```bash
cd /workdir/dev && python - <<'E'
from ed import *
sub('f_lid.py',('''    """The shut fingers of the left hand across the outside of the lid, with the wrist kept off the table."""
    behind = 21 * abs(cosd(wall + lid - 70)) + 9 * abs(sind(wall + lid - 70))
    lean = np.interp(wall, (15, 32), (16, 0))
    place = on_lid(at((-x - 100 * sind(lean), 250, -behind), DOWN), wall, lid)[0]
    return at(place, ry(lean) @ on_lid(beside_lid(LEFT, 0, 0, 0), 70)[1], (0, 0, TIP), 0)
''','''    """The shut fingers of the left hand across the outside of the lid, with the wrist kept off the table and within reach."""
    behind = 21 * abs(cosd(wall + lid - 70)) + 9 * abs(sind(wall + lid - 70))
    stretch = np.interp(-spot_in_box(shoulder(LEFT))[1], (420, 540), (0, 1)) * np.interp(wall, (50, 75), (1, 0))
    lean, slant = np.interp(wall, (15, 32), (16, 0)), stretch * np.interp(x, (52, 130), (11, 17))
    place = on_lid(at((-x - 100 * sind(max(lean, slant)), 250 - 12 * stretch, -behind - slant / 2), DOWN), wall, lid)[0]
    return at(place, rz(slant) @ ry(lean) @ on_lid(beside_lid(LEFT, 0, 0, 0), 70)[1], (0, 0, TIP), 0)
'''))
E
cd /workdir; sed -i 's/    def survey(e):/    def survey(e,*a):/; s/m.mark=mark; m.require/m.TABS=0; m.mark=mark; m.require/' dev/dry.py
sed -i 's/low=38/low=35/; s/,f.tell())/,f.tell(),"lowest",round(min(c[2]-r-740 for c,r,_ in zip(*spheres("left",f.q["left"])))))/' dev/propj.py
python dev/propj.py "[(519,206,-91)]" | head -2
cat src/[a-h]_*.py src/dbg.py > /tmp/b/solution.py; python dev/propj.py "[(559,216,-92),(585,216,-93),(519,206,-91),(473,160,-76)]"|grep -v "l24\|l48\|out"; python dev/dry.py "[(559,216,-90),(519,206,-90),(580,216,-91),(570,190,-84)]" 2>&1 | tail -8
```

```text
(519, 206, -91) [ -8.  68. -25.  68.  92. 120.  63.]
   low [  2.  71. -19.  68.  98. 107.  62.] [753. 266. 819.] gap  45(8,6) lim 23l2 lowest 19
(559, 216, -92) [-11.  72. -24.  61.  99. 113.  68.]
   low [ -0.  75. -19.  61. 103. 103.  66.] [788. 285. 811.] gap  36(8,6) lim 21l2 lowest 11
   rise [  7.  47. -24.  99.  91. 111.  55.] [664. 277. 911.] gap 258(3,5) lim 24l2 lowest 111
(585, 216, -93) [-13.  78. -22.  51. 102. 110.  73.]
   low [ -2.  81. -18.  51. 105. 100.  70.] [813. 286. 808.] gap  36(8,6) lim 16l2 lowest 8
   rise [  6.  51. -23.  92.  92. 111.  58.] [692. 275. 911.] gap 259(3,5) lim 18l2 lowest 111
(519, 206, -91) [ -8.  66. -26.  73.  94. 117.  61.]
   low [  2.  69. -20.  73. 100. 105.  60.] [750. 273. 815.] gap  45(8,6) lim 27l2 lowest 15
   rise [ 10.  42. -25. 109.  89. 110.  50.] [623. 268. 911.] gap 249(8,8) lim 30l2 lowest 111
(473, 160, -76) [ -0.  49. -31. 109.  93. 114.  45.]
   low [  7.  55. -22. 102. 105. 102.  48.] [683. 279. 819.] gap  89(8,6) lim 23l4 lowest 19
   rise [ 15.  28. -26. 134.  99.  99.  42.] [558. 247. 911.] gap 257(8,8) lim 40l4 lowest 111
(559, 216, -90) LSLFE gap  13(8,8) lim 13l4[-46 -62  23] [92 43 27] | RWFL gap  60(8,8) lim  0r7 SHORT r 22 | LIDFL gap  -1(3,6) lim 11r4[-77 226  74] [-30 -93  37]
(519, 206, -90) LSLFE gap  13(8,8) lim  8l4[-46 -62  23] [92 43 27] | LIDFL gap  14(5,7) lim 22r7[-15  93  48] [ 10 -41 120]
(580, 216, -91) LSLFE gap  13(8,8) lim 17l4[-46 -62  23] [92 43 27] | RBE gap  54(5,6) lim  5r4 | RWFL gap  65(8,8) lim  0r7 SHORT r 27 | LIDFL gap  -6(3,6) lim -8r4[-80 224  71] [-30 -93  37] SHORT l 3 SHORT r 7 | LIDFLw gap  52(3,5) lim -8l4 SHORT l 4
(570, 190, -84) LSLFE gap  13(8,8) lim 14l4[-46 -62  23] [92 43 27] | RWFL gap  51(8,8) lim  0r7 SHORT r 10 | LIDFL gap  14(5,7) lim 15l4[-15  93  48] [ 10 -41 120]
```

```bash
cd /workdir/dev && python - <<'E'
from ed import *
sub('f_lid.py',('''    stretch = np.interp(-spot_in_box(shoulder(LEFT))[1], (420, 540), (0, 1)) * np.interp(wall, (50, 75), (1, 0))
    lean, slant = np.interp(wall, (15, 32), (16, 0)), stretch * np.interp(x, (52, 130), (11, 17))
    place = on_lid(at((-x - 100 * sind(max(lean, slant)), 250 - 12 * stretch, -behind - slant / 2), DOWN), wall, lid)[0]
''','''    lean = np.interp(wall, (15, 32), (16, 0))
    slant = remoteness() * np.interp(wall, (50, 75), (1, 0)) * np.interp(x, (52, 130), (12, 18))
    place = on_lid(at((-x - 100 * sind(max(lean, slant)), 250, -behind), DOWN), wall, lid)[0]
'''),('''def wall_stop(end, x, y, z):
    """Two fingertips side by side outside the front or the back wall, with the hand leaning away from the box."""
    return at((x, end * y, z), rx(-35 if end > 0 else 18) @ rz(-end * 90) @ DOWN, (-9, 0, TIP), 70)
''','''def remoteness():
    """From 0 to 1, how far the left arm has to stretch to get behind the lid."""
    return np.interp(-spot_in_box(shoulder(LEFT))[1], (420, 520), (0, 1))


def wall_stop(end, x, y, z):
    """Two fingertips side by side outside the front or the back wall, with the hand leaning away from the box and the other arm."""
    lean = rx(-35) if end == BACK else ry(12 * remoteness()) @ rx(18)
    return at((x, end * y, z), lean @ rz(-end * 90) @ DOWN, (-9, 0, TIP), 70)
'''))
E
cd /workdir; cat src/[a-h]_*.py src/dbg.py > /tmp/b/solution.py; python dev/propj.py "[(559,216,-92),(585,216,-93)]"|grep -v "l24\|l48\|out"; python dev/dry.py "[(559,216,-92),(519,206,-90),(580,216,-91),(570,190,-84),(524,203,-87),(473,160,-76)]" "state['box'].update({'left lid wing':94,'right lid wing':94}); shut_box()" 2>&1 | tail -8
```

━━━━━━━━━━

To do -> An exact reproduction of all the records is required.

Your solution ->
```bash
cd /workdir/dev && python - <<'E'
from ed import *
sub('f_lid.py',('''    """The shut fingers of the left hand across the outside of the lid, with the wrist kept off the table."""
    behind = 21 * abs(cosd(wall + lid - 70)) + 9 * abs(sind(wall + lid - 70))
    lean = np.interp(wall, (15, 32), (16, 0))
    place = on_lid(at((-x - 100 * sind(lean), 250, -behind), DOWN), wall, lid)[0]
    return at(place, ry(lean) @ on_lid(beside_lid(LEFT, 0, 0, 0), 70)[1], (0, 0, TIP), 0)
''','''    """The shut fingers of the left hand across the outside of the lid, with the wrist kept off the table and within reach."""
    behind = 21 * abs(cosd(wall + lid - 70)) + 9 * abs(sind(wall + lid - 70))
    stretch = np.interp(-spot_in_box(shoulder(LEFT))[1], (420, 540), (0, 1)) * np.interp(wall, (50, 75), (1, 0))
    lean, slant = np.interp(wall, (15, 32), (16, 0)), stretch * np.interp(x, (52, 130), (11, 17))
    place = on_lid(at((-x - 100 * sind(max(lean, slant)), 250 - 12 * stretch, -behind - slant / 2), DOWN), wall, lid)[0]
    return at(place, rz(slant) @ ry(lean) @ on_lid(beside_lid(LEFT, 0, 0, 0), 70)[1], (0, 0, TIP), 0)
'''))
E
cd /workdir; sed -i 's/    def survey(e):/    def survey(e,*a):/; s/m.mark=mark; m.require/m.TABS=0; m.mark=mark; m.require/' dev/dry.py
sed -i 's/low=38/low=35/; s/,f.tell())/,f.tell(),"lowest",round(min(c[2]-r-740 for c,r,_ in zip(*spheres("left",f.q["left"])))))/' dev/propj.py
python dev/propj.py "[(519,206,-91)]" | head -2
cat src/[a-h]_*.py src/dbg.py > /tmp/b/solution.py; python dev/propj.py "[(559,216,-92),(585,216,-93),(519,206,-91),(473,160,-76)]"|grep -v "l24\|l48\|out"; python dev/dry.py "[(559,216,-90),(519,206,-90),(580,216,-91),(570,190,-84)]" 2>&1 | tail -8
```

```text
(519, 206, -91) [ -8.  68. -25.  68.  92. 120.  63.]
   low [  2.  71. -19.  68.  98. 107.  62.] [753. 266. 819.] gap  45(8,6) lim 23l2 lowest 19
(559, 216, -92) [-11.  72. -24.  61.  99. 113.  68.]
   low [ -0.  75. -19.  61. 103. 103.  66.] [788. 285. 811.] gap  36(8,6) lim 21l2 lowest 11
   rise [  7.  47. -24.  99.  91. 111.  55.] [664. 277. 911.] gap 258(3,5) lim 24l2 lowest 111
(585, 216, -93) [-13.  78. -22.  51. 102. 110.  73.]
   low [ -2.  81. -18.  51. 105. 100.  70.] [813. 286. 808.] gap  36(8,6) lim 16l2 lowest 8
   rise [  6.  51. -23.  92.  92. 111.  58.] [692. 275. 911.] gap 259(3,5) lim 18l2 lowest 111
(519, 206, -91) [ -8.  66. -26.  73.  94. 117.  61.]
   low [  2.  69. -20.  73. 100. 105.  60.] [750. 273. 815.] gap  45(8,6) lim 27l2 lowest 15
   rise [ 10.  42. -25. 109.  89. 110.  50.] [623. 268. 911.] gap 249(8,8) lim 30l2 lowest 111
(473, 160, -76) [ -0.  49. -31. 109.  93. 114.  45.]
   low [  7.  55. -22. 102. 105. 102.  48.] [683. 279. 819.] gap  89(8,6) lim 23l4 lowest 19
   rise [ 15.  28. -26. 134.  99.  99.  42.] [558. 247. 911.] gap 257(8,8) lim 40l4 lowest 111
(559, 216, -90) LSLFE gap  13(8,8) lim 13l4[-46 -62  23] [92 43 27] | RWFL gap  60(8,8) lim  0r7 SHORT r 22 | LIDFL gap  -1(3,6) lim 11r4[-77 226  74] [-30 -93  37]
(519, 206, -90) LSLFE gap  13(8,8) lim  8l4[-46 -62  23] [92 43 27] | LIDFL gap  14(5,7) lim 22r7[-15  93  48] [ 10 -41 120]
(580, 216, -91) LSLFE gap  13(8,8) lim 17l4[-46 -62  23] [92 43 27] | RBE gap  54(5,6) lim  5r4 | RWFL gap  65(8,8) lim  0r7 SHORT r 27 | LIDFL gap  -6(3,6) lim -8r4[-80 224  71] [-30 -93  37] SHORT l 3 SHORT r 7 | LIDFLw gap  52(3,5) lim -8l4 SHORT l 4
(570, 190, -84) LSLFE gap  13(8,8) lim 14l4[-46 -62  23] [92 43 27] | RWFL gap  51(8,8) lim  0r7 SHORT r 10 | LIDFL gap  14(5,7) lim 15l4[-15  93  48] [ 10 -41 120]
```

```bash
cd /workdir/dev && python - <<'E'
from ed import *
sub('f_lid.py',('''    stretch = np.interp(-spot_in_box(shoulder(LEFT))[1], (420, 540), (0, 1)) * np.interp(wall, (50, 75), (1, 0))
    lean, slant = np.interp(wall, (15, 32), (16, 0)), stretch * np.interp(x, (52, 130), (11, 17))
    place = on_lid(at((-x - 100 * sind(max(lean, slant)), 250 - 12 * stretch, -behind - slant / 2), DOWN), wall, lid)[0]
''','''    lean = np.interp(wall, (15, 32), (16, 0))
    slant = remoteness() * np.interp(wall, (50, 75), (1, 0)) * np.interp(x, (52, 130), (12, 18))
    place = on_lid(at((-x - 100 * sind(max(lean, slant)), 250, -behind), DOWN), wall, lid)[0]
'''),('''def wall_stop(end, x, y, z):
    """Two fingertips side by side outside the front or the back wall, with the hand leaning away from the box."""
    return at((x, end * y, z), rx(-35 if end > 0 else 18) @ rz(-end * 90) @ DOWN, (-9, 0, TIP), 70)
''','''def remoteness():
    """From 0 to 1, how far the left arm has to stretch to get behind the lid."""
    return np.interp(-spot_in_box(shoulder(LEFT))[1], (420, 520), (0, 1))


def wall_stop(end, x, y, z):
    """Two fingertips side by side outside the front or the back wall, with the hand leaning away from the box and the other arm."""
    lean = rx(-35) if end == BACK else ry(12 * remoteness()) @ rx(18)
    return at((x, end * y, z), lean @ rz(-end * 90) @ DOWN, (-9, 0, TIP), 70)
'''))
E
cd /workdir; cat src/[a-h]_*.py src/dbg.py > /tmp/b/solution.py; python dev/propj.py "[(559,216,-92),(585,216,-93)]"|grep -v "l24\|l48\|out"; python dev/dry.py "[(559,216,-92),(519,206,-90),(580,216,-91),(570,190,-84),(524,203,-87),(473,160,-76)]" "state['box'].update({'left lid wing':94,'right lid wing':94}); shut_box()" 2>&1 | tail -8
```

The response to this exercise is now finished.